Dernier jour, le terrible « plus jamais » ! Il est vrai que chaque jour ou presque, nous faisons des choses que nous ne ferons plus jamais. Mais il y a dans le fait de quitter pour toujours une ville où l’on a vécu assez longtemps pour s’y sentir bien un caractère définitif plus fort que, par exemple, ne plus jamais vouloir faire tel ou tel plat. Ici, le plus jamais prend un caractère d’autant plus inexorable qu’il est volontaire : je ne reviendrai plus jamais à Naples comme je ne reviendrai plus jamais à Lisbonne, Séville, Rome, Vienne, Madrid, Palerme… D’autres villes attendent.
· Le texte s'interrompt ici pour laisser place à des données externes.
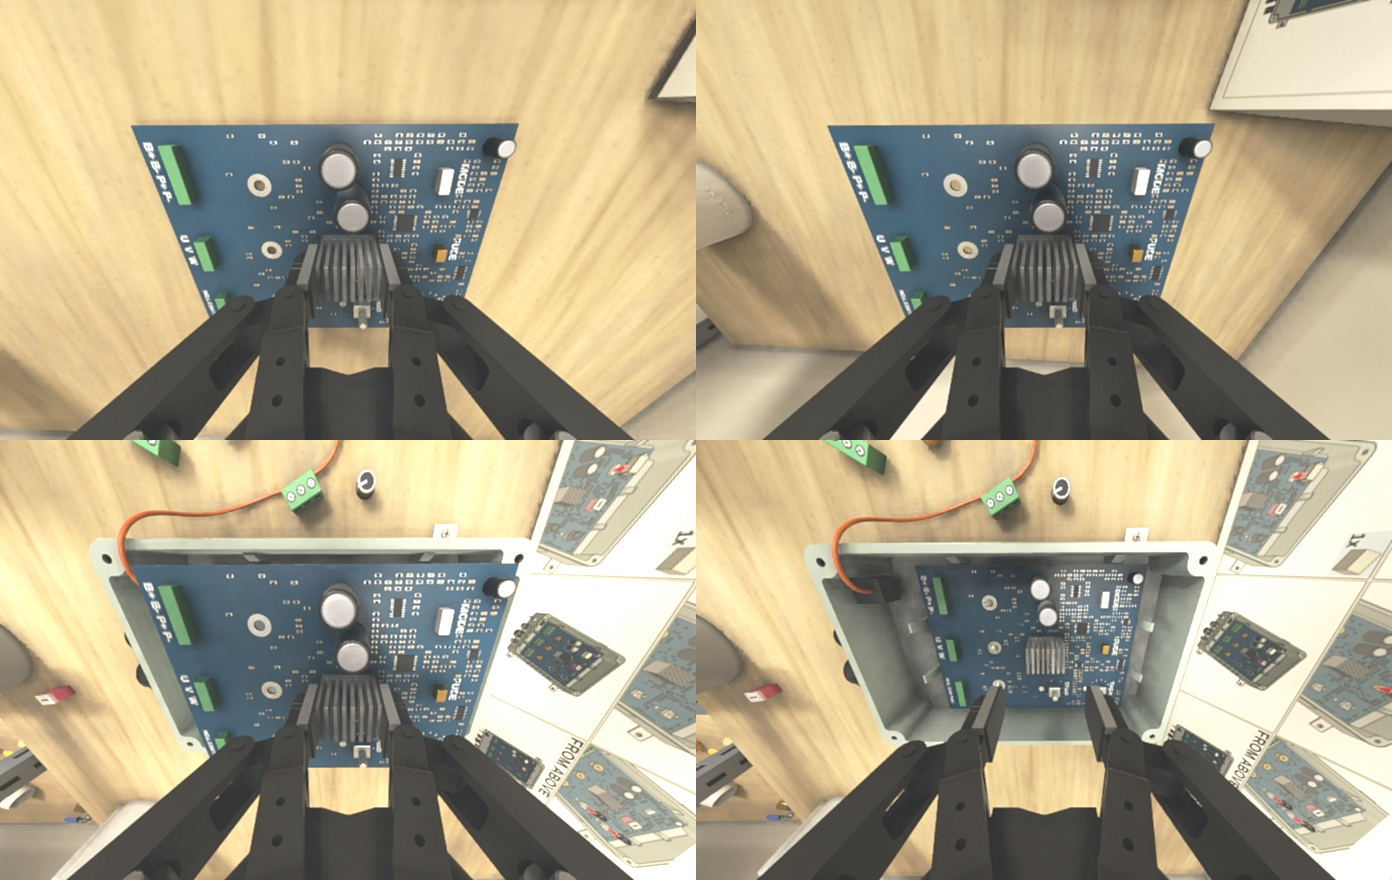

Aujourd’hui j’ai donc décidé de ne rien faire de spécial, simplement rôder une dernière fois dans la vieille ville, au hasard, à l’aventure sachant que se présentera toujours quelque chose d’imprévu : une église ouverte alors que jusque là elle était fermée, une classe d’enfants déguisés en personnages de la crèche, une rue où je n’étais pas encore passée… Rien de très intéressant. Parlons d’autre chose :

Deux choses inévitables à Naples : les crèches et la fameuse rue des preseppi, une des plus touristiques avec ses personnages de toutes tailles, de toutes couleurs, animés ou non. J’avais déjà constaté ailleurs dans les villes italiennes, l’amour des familles pour les crèches. Ici ça relève d’une religion spéciale, il y en a partout y compris dans les musées. Difficile d’y échapper. Autre inévitable, le baba au rhum qui semble être une spécialité napolitaine tant les pâtisseries en proposent avec ou sans crème. Il est vrai que la pâtisserie italienne, dans son ensemble, est médiocre et relève plutôt du gâteau sec que de cet art bien français.

Et puisque j’ai commencé de parler nourriture, j’ai mangé tous les jours dans un restaurant différent. Là encore je ne suis pas allé dans un restaurant recommandé par les guides touristiques pour la bonne raison qu’il n’y en a que trois ou quatre et qu’ils sont tous loin du centre ville et, comme je ne mange jamais à midi (a pranzo), je n’ai pas eu envie de faire encore des marches de trois quart d’heures ou d’une heure, et autant au retour, pour aller manger. Bien sûr il y a des taxis mais je ne peux m’empêcher de penser qu’en prendre un relève d’une certaine paresse. En résumé, on mange correctement à peu près partout, comme d’ailleurs dans toute l’Italie mais les cartes sont réduites : pâtes (souvent excellentes), pizze (parfois excellentes), poisson au grill car pour le reste, à mon goût, ils le font trop cuire. Je dois quand même avouer que j'ai mangé au Annare, Piazza del Gesu, un filet de thon minsucule mais parfaitement cuit. Je trouve ainsi qu’ils massacrent la morue, un de mes plats préférés. Généralement ils proposent de la Spada, de l’espadon que j’apprécie très modérément. Ma meilleure pizza, pâte très fine, bien garnie au Partenope via dei Librai, près de la statue du Nil, mes deux meilleurs restaurants, tous deux sur la Piazza Dante, le 53 d’abord mais je n’y ai pas toujours trouvé de place et O’Cerriglio beaucoup plus « familial » et italien mais avec une cuisine fiable.